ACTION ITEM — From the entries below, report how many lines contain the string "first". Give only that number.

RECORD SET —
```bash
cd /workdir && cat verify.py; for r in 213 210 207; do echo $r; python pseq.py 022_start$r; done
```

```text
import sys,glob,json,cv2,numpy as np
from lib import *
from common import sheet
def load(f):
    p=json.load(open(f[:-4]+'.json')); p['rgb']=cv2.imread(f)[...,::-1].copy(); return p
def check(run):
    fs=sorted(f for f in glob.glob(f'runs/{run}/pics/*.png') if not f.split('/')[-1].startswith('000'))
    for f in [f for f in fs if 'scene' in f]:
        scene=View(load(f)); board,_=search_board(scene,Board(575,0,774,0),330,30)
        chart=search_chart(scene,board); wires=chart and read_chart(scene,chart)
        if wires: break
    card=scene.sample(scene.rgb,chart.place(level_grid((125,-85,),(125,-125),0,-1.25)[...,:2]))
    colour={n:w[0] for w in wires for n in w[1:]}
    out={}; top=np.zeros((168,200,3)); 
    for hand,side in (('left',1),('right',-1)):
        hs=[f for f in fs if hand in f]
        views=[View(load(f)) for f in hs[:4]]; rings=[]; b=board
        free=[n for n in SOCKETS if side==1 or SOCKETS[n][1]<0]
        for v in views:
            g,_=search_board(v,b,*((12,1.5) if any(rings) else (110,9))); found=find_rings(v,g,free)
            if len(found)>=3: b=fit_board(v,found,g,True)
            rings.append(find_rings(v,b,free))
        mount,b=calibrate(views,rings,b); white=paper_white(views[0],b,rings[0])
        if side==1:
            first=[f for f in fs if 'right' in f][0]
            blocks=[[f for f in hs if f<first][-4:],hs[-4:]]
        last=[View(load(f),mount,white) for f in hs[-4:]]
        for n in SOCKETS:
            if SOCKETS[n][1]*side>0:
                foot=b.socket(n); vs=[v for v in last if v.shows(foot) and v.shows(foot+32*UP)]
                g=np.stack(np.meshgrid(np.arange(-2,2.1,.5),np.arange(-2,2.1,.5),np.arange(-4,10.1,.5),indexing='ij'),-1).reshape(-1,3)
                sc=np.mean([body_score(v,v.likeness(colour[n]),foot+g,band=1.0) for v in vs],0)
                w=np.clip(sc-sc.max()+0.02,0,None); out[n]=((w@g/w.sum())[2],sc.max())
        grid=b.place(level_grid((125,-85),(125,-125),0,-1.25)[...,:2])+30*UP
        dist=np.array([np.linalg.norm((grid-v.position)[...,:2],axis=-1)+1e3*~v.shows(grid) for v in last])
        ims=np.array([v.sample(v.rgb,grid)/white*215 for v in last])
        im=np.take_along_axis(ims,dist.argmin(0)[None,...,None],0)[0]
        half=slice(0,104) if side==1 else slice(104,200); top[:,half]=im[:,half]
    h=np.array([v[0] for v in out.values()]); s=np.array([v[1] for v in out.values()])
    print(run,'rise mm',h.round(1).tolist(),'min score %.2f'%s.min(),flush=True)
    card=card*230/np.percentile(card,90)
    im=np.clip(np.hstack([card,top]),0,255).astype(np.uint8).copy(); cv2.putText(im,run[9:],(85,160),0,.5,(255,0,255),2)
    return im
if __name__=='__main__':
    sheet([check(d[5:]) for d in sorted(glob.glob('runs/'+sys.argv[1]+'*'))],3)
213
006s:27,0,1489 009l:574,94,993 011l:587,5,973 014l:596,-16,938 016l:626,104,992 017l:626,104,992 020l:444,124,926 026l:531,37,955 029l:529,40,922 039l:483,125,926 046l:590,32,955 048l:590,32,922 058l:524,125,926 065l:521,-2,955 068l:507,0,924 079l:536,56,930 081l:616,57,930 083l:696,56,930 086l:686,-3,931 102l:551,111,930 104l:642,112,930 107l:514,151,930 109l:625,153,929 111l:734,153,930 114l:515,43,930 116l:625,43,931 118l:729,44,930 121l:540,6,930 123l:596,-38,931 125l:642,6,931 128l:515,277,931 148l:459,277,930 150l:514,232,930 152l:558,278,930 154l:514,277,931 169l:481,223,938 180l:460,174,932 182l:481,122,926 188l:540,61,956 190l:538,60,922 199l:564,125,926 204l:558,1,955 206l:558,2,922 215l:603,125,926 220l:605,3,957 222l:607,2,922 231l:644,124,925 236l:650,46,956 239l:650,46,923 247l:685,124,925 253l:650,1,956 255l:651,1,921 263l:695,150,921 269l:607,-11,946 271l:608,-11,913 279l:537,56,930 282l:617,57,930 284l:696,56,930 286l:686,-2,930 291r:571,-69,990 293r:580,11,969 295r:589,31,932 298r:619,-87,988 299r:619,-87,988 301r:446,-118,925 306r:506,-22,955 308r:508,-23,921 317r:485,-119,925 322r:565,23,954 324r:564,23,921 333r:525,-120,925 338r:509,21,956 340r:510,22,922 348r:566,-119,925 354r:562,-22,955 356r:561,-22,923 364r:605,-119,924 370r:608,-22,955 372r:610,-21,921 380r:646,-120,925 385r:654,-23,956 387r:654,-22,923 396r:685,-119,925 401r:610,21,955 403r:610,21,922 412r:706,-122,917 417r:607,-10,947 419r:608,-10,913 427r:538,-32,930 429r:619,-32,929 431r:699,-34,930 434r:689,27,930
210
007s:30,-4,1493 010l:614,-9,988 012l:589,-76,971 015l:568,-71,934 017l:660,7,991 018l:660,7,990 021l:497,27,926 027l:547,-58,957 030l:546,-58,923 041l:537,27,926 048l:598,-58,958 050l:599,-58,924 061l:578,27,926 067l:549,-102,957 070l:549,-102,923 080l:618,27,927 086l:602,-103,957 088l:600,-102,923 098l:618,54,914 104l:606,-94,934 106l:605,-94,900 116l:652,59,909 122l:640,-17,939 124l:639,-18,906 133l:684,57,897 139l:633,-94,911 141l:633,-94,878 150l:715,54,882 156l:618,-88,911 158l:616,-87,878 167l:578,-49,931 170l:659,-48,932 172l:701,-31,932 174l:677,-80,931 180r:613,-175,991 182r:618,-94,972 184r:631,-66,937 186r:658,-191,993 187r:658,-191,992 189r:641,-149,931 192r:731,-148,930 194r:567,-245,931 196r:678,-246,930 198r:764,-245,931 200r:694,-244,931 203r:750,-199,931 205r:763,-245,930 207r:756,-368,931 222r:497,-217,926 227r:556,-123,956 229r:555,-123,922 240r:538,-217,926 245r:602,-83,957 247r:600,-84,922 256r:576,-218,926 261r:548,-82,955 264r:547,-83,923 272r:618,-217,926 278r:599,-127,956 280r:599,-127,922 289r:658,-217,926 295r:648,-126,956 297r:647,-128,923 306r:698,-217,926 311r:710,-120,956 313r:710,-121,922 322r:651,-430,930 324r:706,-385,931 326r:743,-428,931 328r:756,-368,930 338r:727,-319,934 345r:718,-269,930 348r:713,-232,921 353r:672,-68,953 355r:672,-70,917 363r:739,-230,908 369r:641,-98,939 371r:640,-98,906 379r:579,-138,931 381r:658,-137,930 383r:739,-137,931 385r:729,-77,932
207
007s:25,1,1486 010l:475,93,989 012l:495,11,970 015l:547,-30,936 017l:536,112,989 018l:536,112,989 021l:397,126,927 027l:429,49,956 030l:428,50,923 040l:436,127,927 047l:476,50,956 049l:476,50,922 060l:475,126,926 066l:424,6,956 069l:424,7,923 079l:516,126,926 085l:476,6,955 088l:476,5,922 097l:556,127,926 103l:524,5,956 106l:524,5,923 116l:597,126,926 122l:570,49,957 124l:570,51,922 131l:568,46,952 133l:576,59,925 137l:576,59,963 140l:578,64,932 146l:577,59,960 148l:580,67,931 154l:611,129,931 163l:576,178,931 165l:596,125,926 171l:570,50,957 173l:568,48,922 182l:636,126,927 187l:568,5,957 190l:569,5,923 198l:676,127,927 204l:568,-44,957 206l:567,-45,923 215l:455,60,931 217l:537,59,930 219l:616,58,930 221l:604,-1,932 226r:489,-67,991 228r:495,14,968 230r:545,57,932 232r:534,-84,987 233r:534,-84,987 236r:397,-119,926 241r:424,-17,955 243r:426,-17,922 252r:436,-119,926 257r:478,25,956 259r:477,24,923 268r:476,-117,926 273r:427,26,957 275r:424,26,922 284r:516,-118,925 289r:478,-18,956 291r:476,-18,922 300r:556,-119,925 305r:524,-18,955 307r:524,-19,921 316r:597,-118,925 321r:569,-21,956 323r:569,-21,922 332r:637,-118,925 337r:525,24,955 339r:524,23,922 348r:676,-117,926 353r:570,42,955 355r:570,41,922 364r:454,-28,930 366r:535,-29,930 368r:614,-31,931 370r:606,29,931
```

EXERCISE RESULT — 2